The Co-operative has for several months been the preferred bidder for banking activities that Lloyds TSB is required to sell.
The Co-op is a British institution like no other. It originated in the 19th century, its goals political as well as economic. Its members aimed to undermine capitalism, particularly rapacious shopkeepers, by direct collective action. Co-op stores won a significant share of retail trade, especially in food and in the north of England and in Scotland. In the 20th century, however, the stores were often badly run and did not compete successfully with profitmaking supermarket chains. More recently, the movement consolidated into a single business and started to shake off its dowdy image, with particular strength in providing convenience stores in small towns and villages.
The Co-op also found a niche in financial services. Once again, the motives were partly political. The Co-operative Bank drew customers who disliked the ethics and behaviour of conventional financial institutions. It had some market success and is regularly near the top of surveys of customer satisfaction with their banks. The acquisition of a network from Lloyds would make it a significant force in UK banking. The plan has, however, run into regulatory problems.
The central issue seems to be that if the Co-op wants to be a bank, it must become a bank. It needs to put in place a capital structure and governance structure appropriate for a bank, impose a clear separation between the banking tills and the grocery checkouts, and recruit board members and staff with extensive banking experience.

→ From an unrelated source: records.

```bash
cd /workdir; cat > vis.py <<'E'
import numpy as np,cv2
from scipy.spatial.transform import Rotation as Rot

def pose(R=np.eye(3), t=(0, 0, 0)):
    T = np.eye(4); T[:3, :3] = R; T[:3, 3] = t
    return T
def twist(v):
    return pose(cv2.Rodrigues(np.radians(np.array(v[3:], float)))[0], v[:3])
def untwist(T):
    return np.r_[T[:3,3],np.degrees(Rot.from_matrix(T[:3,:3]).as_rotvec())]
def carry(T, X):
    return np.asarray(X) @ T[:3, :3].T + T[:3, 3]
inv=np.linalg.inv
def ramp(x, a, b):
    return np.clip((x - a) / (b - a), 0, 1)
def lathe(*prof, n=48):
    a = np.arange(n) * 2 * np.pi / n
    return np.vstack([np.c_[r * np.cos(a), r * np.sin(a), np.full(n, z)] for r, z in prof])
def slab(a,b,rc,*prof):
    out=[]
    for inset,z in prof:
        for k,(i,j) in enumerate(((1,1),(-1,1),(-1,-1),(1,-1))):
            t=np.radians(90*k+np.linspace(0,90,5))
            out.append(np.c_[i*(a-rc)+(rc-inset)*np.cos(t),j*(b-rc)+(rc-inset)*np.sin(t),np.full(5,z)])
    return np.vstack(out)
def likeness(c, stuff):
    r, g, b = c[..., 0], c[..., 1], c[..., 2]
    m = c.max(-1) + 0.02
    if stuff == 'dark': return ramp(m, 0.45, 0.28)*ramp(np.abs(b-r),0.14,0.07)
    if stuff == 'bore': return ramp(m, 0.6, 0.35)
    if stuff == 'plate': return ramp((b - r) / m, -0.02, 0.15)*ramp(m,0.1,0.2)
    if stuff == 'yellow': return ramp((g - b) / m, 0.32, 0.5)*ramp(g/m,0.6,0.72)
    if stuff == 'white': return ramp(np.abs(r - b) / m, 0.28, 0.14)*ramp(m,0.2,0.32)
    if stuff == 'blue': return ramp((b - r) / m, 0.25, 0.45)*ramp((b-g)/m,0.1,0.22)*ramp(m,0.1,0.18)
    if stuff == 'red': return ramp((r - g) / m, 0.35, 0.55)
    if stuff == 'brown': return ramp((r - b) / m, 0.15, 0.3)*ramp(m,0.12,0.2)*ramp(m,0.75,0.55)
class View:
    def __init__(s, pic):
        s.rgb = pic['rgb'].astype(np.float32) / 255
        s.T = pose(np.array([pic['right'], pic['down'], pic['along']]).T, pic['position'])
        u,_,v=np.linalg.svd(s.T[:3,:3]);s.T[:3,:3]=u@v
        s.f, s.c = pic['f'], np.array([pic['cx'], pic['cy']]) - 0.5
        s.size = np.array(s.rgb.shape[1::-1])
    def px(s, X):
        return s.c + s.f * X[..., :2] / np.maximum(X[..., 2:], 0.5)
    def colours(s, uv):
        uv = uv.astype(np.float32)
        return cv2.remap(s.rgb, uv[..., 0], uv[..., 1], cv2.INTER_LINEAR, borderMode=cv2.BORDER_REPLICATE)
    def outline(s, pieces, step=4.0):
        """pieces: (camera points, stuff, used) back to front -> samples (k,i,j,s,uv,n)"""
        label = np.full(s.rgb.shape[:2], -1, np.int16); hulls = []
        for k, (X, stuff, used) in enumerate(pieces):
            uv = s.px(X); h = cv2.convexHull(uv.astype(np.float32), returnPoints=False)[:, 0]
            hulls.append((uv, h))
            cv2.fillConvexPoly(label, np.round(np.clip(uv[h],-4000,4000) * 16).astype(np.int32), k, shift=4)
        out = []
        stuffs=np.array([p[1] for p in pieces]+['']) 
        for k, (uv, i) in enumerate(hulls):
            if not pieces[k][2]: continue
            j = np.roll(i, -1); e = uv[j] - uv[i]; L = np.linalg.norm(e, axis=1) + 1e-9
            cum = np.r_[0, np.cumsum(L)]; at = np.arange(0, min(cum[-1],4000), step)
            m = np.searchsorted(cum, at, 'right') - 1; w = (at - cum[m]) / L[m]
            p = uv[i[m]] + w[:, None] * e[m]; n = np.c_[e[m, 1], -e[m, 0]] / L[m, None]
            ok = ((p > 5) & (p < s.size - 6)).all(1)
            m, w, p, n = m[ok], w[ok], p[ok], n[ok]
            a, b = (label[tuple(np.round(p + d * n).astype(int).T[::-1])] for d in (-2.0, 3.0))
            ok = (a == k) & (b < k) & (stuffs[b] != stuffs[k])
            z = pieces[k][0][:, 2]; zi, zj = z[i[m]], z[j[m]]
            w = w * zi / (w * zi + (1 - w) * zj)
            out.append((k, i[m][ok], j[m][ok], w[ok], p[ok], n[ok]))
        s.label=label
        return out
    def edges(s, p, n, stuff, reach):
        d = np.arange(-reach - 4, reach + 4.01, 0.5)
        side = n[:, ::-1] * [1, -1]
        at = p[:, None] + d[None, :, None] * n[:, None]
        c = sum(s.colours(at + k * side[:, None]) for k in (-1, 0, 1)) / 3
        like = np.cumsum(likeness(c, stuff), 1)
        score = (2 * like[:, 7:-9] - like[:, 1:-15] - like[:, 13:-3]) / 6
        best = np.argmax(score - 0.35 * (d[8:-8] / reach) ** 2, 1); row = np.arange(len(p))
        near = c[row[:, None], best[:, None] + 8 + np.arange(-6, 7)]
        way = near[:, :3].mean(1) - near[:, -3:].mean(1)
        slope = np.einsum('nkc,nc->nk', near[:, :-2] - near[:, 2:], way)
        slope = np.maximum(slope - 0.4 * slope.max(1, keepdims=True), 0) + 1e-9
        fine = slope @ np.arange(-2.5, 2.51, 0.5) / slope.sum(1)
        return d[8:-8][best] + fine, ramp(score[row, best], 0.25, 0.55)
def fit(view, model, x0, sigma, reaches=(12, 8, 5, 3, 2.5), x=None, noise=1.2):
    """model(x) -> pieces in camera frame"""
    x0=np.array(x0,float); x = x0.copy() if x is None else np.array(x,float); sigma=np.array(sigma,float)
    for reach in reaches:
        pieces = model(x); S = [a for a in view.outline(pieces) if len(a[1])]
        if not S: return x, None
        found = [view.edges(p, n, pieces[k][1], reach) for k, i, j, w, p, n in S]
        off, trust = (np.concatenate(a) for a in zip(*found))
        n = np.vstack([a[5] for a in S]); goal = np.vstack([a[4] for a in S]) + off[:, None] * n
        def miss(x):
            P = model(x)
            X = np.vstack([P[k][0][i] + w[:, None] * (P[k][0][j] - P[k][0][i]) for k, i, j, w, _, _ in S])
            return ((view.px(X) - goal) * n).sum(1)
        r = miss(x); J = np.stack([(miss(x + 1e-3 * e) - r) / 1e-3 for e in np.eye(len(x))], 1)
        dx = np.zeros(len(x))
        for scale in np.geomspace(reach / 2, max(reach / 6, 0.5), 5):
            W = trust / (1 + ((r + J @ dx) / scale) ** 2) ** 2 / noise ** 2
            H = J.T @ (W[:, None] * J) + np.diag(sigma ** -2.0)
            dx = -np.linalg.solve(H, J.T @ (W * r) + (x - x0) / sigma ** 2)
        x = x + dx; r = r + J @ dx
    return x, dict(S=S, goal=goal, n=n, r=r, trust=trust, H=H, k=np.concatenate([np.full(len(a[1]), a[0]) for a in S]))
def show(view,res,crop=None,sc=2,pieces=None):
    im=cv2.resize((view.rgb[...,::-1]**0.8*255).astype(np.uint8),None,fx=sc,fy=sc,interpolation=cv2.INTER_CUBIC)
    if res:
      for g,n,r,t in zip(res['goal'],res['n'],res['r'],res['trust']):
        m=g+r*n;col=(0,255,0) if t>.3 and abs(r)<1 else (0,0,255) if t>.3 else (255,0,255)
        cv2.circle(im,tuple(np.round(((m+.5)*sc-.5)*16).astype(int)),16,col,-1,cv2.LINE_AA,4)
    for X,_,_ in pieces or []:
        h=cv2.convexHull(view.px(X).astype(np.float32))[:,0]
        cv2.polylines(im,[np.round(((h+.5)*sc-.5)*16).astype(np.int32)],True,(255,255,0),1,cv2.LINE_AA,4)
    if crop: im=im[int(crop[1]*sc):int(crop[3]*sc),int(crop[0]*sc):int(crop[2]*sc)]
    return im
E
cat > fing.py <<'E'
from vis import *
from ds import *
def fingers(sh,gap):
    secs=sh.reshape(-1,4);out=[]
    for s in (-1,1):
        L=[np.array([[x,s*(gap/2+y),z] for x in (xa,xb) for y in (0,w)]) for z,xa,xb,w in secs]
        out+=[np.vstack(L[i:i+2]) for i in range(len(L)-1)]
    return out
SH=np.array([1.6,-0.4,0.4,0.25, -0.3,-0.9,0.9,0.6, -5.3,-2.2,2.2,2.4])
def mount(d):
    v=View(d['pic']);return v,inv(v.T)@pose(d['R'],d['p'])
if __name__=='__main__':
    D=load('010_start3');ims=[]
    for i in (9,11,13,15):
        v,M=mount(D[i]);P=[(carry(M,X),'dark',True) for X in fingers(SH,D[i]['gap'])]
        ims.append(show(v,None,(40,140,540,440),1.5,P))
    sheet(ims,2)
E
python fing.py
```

Surely it is sensible that banks should be run by people who know about banking? Perhaps: though many people who claimed to know about banking ran their businesses into the ground. A group of amateurs might at least recognise that they did not understand what was going on and would not expect their ignorance to be rewarded with multimillion remuneration packages.
But this is not the main issue. If the only way you are allowed to operate a bank is by being much the same as existing banks, the only competition we can ever expect is the anaemic competition we see today. Banks differ in logos and fascias, but to customers they all appear the same. Since competition to provide an undifferentiated product already in excess supply is not an attractive business opportunity, little competition even of that feeble kind will emerge.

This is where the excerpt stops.